Rocket’s eyes widened. “So why the hell have you been usin’ that claw?” he sputtered.
She made her face and voice completely expressionless. “Maybe I just thought it was funny.”
He groaned, but when he shook his head, he was grinning. “You get it. You’re the only one out of all of ‘em who gets the joke.” The grin vanished as quickly as it appeared. “But I ain’t never heard you laugh. Not once.”
“It was hard to hold onto myself,” Nebula explained. “I did it, but laughter takes something I lost along the way.”
“What, apathy? Hope? Havin’ people around to laugh with you?” He looked more skeptical with each possibility listed.
Nebula shook her head. “Courage.”
Rocket’s whole upper body heaved with the breath he let out. His eyes were bright and solemn as he said, “Please let me give you your hand back.”
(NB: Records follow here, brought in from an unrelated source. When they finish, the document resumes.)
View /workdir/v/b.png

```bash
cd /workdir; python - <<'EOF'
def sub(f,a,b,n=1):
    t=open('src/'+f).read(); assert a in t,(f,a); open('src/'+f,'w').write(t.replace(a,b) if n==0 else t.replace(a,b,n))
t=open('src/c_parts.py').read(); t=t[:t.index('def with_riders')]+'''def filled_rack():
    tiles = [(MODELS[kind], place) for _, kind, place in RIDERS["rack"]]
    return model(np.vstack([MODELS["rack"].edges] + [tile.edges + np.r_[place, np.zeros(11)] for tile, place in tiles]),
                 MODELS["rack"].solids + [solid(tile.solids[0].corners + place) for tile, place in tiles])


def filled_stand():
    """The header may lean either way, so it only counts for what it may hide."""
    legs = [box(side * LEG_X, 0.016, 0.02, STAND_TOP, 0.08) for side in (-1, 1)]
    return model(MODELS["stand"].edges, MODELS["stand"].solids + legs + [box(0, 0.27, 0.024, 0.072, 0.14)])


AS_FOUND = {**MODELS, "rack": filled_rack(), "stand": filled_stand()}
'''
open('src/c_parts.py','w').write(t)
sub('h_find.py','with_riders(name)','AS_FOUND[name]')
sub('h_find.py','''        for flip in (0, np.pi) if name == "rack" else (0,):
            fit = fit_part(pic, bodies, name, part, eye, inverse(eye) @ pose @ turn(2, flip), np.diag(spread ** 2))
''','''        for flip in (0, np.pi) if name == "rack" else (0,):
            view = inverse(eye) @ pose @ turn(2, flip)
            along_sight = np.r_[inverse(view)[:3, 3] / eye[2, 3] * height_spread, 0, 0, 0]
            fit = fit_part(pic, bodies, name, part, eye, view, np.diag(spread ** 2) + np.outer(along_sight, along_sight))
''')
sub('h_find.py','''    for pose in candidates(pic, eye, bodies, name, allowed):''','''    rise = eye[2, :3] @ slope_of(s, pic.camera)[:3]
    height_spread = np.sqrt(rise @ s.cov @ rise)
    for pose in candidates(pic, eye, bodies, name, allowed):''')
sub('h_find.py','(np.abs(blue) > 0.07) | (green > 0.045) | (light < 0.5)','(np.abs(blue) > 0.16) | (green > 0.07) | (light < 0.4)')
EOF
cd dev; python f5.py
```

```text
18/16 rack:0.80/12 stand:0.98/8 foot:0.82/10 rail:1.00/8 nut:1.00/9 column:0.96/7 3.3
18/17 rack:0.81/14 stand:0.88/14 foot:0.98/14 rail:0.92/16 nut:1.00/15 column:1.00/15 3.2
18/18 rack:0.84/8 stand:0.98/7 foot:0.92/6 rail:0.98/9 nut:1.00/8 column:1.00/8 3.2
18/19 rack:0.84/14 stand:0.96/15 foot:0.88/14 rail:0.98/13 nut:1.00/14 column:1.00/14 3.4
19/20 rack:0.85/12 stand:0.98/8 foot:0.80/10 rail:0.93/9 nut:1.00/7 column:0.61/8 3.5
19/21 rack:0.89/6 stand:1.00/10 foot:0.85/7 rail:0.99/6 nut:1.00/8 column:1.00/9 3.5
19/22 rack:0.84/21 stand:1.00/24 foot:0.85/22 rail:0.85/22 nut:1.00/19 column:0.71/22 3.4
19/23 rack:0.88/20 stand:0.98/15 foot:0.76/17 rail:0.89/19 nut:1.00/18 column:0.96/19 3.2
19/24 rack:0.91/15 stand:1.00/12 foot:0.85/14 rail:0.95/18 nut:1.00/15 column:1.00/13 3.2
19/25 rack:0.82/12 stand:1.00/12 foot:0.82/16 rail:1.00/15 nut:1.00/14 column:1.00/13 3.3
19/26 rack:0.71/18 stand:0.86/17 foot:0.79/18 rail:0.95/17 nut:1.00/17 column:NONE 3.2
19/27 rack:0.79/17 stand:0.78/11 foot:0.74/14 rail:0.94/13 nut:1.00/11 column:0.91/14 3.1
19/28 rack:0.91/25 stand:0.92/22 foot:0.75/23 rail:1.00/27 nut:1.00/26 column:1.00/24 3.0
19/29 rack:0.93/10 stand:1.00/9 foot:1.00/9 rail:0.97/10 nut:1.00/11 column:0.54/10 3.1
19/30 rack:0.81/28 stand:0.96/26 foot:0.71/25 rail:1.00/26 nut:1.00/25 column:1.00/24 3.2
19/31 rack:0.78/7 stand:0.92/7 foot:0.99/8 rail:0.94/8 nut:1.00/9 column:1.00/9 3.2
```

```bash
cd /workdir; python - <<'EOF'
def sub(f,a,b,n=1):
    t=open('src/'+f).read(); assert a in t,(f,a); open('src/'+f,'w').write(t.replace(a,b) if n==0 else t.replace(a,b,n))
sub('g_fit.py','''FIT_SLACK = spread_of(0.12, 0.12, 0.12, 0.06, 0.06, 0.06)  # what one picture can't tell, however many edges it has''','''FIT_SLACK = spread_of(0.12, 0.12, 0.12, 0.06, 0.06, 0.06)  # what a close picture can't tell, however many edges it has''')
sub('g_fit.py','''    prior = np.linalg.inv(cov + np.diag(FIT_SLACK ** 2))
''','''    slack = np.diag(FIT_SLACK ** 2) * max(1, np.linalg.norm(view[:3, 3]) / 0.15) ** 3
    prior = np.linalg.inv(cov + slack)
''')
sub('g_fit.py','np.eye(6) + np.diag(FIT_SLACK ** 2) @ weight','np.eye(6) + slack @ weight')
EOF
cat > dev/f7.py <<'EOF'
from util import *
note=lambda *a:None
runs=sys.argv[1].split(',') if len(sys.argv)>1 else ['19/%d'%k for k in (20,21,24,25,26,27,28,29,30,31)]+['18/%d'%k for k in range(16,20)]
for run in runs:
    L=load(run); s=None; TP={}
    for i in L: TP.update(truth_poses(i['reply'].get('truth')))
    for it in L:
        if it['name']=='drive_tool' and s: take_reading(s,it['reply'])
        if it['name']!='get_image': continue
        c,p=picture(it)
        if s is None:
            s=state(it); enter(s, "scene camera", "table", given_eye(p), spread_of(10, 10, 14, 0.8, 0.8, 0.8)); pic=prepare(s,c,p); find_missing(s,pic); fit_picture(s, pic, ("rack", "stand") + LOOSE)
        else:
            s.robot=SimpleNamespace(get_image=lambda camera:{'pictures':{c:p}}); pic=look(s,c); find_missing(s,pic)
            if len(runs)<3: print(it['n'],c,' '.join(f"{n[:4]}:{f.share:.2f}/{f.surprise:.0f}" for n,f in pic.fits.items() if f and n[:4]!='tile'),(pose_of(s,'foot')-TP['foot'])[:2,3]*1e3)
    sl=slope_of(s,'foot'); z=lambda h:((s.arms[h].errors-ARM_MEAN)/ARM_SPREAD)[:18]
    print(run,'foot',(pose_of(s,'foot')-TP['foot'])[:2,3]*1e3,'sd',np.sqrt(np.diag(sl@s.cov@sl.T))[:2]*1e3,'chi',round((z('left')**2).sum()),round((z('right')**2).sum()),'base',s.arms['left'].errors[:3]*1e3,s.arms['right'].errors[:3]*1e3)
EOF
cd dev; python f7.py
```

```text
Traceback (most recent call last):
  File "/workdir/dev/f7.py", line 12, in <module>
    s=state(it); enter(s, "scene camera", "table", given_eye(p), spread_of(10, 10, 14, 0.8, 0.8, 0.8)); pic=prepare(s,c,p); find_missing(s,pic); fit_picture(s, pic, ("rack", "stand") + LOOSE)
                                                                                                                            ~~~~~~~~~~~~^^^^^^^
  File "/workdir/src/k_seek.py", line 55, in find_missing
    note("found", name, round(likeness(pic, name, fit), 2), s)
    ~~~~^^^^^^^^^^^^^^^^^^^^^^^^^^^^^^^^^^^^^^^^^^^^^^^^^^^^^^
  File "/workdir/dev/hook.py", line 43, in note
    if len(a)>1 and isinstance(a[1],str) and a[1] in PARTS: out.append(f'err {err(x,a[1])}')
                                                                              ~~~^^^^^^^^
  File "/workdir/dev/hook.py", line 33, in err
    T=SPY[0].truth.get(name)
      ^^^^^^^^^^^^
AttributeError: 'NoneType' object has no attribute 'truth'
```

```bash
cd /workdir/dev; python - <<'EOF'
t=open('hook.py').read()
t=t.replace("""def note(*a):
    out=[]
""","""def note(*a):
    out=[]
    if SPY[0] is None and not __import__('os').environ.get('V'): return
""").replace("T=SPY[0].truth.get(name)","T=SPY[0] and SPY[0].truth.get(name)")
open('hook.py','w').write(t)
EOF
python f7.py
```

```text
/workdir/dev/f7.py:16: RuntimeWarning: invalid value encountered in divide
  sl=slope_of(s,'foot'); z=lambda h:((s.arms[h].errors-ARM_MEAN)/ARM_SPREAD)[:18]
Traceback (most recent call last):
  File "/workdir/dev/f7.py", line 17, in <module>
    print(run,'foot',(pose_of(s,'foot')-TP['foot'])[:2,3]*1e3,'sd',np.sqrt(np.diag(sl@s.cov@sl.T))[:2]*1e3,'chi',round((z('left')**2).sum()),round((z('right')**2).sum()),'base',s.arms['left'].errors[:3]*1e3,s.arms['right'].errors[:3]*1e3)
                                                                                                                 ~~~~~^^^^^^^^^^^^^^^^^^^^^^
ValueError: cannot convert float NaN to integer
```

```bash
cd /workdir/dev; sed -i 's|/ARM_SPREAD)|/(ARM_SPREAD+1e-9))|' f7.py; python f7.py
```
Nobody asked them any questions when they returned to the main cabin together, Nebula fitted with the cybernetic hand she had given away the week before. Rocket rubbed absently at the external bolts on his collarbone, as if he had just noticed that they were there.
For months after, whenever they met someone with a prosthesis, Nebula would look at Rocket and ask, “Do you think we should steal it?” and he would respond, “Nah, he prob’ly needs it more than we do.”
Then they would smile, as if sharing a private joke.